6 Thoughts on “What is missing from the Governor’s open government task force? Private citizens.

  1. Ol' Timer on August 1, 2012 at 1:07 pm said:

    Underline Roby of Watertown. This is the guy who will write about open gov but every-time it happens in Watertown he chastise it.

    If some of the city council members meet in a cafe on Saturday morning and urge people to come and visit about their concerns and ideas, he seems to think that is wrong. Those council members are all negative to his “progressive” style. Or maybe they were just conveying what they heard from the voters that day.

    But he and the other higher ups in Watertown meet behind closed doors, fire good Watertown people, push through their agenda, then he writes with his poison pen on the way he interrupts it things, as long as it his way, “the right way”

    We have city committee meeting that have not had agenda posted, minutes posted. Meetings have been canceled without notice, moved without notice. But the Watertown PO does not write about them.

  2. I have often said open meeting laws need to come with stiffer penalties. Start fining actual elected officials and the shit would end real quick. This slap on the wrist approach is dumb.

  3. Testor15 on August 1, 2012 at 10:27 pm said:

    This committee is Orwellian Doublespeak on steroids. Everyone on the list is there to protect their personal or organizational interests.

    Not one person on this list is for actual open records:

    Jason Gant? What? What part of Jason Gant’s career shows he is capable of critical thought to assist in making real open records? His whole career resembles “how do I hide the truth?”

    The state officials are hiding their decisions.

    The local sheriffs do not want the public to see the real numbers and crimes they are a party to.

    The newspapers don;t want the bloggers to read a document and figure out what is really going on.
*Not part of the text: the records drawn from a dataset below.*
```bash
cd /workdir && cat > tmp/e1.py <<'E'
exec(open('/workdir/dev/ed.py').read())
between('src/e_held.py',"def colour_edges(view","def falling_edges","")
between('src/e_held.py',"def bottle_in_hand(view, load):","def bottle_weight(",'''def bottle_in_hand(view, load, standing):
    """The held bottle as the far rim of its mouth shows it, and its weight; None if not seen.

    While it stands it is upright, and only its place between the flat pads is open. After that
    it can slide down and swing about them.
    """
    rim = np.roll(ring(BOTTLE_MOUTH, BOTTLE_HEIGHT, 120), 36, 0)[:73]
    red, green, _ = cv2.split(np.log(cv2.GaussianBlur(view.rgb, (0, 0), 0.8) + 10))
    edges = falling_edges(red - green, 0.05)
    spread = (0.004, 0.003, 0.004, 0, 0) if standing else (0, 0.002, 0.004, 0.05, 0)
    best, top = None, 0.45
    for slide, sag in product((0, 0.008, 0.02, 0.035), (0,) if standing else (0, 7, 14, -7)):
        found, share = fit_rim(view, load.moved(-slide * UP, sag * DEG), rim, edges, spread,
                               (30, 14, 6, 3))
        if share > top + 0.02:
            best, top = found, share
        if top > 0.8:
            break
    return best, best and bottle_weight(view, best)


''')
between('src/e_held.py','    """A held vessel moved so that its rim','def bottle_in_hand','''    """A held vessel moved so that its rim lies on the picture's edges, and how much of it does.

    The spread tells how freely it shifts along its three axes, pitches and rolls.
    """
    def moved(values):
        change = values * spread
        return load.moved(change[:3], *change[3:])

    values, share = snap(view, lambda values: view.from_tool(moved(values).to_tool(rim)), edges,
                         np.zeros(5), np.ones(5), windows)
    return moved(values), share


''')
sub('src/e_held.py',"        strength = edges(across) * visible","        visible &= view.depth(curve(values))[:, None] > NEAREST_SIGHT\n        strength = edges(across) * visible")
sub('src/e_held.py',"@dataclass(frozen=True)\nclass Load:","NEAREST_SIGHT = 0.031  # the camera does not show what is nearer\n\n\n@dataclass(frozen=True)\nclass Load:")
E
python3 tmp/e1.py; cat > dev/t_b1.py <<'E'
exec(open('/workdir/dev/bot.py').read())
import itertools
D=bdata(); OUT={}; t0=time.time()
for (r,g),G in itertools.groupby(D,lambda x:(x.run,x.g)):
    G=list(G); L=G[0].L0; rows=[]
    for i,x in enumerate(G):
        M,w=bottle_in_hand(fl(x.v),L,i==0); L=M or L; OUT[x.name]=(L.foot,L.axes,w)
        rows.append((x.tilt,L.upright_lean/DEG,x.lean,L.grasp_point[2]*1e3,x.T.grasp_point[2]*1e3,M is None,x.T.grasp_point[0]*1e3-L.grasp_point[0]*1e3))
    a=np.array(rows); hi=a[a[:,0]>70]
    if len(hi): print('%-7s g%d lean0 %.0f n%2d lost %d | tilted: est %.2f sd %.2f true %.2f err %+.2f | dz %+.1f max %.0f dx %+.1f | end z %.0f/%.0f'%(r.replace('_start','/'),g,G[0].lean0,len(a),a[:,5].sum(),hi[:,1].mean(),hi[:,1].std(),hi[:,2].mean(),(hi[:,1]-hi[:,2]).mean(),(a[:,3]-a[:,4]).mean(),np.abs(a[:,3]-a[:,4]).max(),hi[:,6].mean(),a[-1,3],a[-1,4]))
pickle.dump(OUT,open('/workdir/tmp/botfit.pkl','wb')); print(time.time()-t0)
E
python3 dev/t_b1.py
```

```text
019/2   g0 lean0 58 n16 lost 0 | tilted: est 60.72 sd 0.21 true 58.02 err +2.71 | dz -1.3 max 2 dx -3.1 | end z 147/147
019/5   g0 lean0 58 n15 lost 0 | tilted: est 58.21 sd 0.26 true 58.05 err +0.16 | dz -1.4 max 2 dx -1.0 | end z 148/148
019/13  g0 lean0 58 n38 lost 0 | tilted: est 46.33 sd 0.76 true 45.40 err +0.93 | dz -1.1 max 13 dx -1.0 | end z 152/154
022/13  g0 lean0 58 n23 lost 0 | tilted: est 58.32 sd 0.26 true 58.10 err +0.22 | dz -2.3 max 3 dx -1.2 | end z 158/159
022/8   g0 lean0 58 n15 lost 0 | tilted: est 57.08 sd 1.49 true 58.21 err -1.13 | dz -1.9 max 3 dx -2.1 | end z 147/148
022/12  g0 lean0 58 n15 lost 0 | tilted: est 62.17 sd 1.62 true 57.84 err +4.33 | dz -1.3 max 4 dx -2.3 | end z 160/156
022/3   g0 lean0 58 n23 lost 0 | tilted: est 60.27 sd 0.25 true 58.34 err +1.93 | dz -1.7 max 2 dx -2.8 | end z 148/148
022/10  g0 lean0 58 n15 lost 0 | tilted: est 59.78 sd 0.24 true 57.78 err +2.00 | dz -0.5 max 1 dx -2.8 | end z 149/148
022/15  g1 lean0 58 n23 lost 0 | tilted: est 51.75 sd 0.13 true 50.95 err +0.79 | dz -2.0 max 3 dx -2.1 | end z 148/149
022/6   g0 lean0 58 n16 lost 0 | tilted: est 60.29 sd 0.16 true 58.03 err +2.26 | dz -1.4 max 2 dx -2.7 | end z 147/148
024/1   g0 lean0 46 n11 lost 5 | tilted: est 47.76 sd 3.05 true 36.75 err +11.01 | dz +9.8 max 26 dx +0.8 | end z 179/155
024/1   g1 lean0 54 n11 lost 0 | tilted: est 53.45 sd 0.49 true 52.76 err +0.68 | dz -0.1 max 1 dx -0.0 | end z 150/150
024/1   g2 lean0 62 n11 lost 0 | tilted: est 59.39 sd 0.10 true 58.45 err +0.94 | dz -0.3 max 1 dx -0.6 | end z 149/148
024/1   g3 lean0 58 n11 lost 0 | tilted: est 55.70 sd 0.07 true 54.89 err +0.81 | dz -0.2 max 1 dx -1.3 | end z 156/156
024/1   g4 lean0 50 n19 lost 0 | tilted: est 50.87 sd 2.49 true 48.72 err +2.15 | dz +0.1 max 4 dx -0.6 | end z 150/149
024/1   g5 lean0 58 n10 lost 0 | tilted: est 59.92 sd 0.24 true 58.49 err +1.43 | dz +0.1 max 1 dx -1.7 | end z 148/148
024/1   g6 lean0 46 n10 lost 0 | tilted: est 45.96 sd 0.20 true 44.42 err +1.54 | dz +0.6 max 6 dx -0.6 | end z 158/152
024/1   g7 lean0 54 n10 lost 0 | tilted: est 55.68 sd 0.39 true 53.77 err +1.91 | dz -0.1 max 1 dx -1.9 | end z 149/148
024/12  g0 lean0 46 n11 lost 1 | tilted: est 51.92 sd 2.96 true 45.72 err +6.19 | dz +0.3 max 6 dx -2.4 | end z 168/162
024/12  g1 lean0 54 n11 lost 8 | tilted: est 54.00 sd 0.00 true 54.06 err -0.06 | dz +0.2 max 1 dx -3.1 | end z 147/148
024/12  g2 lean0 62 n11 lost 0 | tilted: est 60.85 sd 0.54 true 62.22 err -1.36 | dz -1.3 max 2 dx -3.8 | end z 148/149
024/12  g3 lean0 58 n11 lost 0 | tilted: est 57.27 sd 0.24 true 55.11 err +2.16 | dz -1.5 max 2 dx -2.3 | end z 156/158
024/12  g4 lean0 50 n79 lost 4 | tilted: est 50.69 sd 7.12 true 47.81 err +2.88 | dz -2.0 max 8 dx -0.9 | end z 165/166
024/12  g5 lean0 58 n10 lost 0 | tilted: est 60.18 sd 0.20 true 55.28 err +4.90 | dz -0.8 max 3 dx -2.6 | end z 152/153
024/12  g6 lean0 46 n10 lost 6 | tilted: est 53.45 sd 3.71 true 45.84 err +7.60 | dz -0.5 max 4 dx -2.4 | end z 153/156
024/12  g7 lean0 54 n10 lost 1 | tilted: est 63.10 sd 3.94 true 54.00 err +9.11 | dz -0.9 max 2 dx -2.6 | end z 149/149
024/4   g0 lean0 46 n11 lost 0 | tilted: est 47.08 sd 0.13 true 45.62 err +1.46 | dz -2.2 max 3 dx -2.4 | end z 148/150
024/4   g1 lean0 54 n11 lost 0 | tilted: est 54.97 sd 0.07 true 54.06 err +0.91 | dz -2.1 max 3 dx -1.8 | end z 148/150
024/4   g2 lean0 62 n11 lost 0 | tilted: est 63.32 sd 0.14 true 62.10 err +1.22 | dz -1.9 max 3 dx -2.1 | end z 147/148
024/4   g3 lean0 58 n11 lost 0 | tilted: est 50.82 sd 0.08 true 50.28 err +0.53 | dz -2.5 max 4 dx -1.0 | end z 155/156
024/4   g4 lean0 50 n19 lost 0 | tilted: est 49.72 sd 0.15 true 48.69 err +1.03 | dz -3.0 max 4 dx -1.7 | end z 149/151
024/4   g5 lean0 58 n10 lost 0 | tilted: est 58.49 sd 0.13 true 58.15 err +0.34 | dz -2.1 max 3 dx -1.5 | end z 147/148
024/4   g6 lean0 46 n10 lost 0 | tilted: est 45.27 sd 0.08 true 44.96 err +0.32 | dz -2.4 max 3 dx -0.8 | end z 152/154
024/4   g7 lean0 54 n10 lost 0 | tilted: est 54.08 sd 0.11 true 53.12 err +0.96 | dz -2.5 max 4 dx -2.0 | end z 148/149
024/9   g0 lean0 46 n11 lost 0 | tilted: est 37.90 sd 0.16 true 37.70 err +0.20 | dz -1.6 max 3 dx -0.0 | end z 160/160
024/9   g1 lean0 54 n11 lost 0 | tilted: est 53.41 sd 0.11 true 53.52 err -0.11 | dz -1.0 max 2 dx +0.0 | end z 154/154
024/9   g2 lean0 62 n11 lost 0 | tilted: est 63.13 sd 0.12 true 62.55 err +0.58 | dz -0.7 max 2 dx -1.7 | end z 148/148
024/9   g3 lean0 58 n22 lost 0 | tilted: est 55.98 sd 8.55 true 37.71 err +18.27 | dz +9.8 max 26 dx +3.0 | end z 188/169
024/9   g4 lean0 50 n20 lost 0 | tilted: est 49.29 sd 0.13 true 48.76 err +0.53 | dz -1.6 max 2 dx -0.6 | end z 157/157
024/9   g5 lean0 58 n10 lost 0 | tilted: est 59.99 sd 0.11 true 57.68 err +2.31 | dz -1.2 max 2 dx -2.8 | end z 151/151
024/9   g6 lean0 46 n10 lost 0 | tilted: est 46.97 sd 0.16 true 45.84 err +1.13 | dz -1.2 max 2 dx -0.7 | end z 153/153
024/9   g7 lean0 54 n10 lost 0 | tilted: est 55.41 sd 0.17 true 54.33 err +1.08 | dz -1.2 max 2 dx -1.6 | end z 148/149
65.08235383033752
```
    What if a public employee saw something in the public record they know is false? They would be fired or prosecuted in today’s ‘open’ records system. This is not the real 1970’s version of open records / sunshine rules. These open records rules are to determine which records might be safe to release with the least amount of damage to the rising political careers. This group only knows secrets and how to make rules to keep them.

  4. Lamb Chislic on August 2, 2012 at 10:11 am said:

    I agree with you on lack of citizen participation, Scott, though some (like Tena Haraldson) are no longer with the media yet very well-versed on the shortcomings of “open government” in SD.

    The Task Force will meet several times this summer and fall. The initial meeting will be Aug. 22, at 1 p.m. CDT, in the Capitol Lake Visitor Center in Pierre.

    The public is typically welcome to attend these meetings and offer input. Hopefully, one or two meetings will be held in Sioux Falls.

  5. Testor15 on August 3, 2012 at 9:23 am said:

    I am still trying to figure out who on this list could possibly care if the public has the right to the information. Has anyone else decided who is here representing us?

    The list of vested interests in suppressing the citizens full knowledge is given to us. The secret contracts, backroom deals, quid pro quo / status quo and the like are protected by everyone I see on this list.

    Come on fellow readers, help me find some ray of hope…

  6. There will never be open government in SD, especially when you have a Republican governor appointing the committee.